Another limitation of this study was that only women were interviewed. Ghuman et al.(67) suggested that measurements of women's autonomy change depending on whom – a woman or her husband – was interviewed. Nonetheless, our results have thrown more light on the association between maternal autonomy and nutritional status of children less than 2 years in the Bawku West District of Ghana.

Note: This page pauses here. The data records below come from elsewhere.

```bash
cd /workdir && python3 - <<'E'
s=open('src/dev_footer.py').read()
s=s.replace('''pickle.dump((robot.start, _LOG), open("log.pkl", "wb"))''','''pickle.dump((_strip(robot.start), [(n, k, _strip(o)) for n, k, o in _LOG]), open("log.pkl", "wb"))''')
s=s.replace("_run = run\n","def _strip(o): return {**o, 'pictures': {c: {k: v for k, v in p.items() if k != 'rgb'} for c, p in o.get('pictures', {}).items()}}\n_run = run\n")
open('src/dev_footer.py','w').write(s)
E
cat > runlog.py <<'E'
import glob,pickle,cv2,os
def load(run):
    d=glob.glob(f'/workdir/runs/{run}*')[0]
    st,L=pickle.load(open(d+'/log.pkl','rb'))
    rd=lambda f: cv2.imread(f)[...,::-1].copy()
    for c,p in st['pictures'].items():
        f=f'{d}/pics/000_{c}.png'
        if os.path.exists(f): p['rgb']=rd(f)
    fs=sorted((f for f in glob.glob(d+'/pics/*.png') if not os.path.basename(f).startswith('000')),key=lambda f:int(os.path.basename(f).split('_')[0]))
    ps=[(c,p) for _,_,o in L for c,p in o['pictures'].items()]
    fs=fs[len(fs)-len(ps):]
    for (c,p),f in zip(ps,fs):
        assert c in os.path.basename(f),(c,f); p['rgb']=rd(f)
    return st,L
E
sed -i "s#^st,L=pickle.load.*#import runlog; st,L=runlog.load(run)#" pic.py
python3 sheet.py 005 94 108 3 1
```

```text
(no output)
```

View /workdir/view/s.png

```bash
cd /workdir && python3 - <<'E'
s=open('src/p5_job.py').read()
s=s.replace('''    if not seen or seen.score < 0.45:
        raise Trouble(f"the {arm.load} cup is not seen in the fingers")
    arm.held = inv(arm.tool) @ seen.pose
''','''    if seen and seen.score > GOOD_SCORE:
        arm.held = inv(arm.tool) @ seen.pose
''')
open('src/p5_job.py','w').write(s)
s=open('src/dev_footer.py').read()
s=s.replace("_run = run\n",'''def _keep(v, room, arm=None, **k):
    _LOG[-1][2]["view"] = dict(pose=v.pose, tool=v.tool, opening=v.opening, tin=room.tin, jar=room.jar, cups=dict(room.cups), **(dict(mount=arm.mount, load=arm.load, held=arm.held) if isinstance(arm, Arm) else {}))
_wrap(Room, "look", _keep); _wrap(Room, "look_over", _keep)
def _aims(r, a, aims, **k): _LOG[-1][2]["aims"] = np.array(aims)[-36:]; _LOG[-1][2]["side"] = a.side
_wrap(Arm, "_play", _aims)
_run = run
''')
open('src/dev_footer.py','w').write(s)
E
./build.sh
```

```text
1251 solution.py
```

Conclusions and recommendations

The findings of the study suggest that high women's autonomy was strongly and positively associated with mean height-for-age Z-score (HAZ and MAD). Therefore, policies and nutrition interventions focusing on women's autonomy may enhance women's ability to make health care decisions for themselves and their children, thereby speeding progress towards accomplishing many of the SDGs targeted at women and children.

Acknowledgements

I wish to acknowledge the co-operation of the study mothers and the community health volunteers during the data collection. Sincere thanks also go to members of the Bawku West District Health Directorate for their support.

There were no conflicts of interest.

This sole authorship by M.S. who contributed to all aspects of the research including the study design, data collection, statistical analyses interpretation of results and manuscript write-up.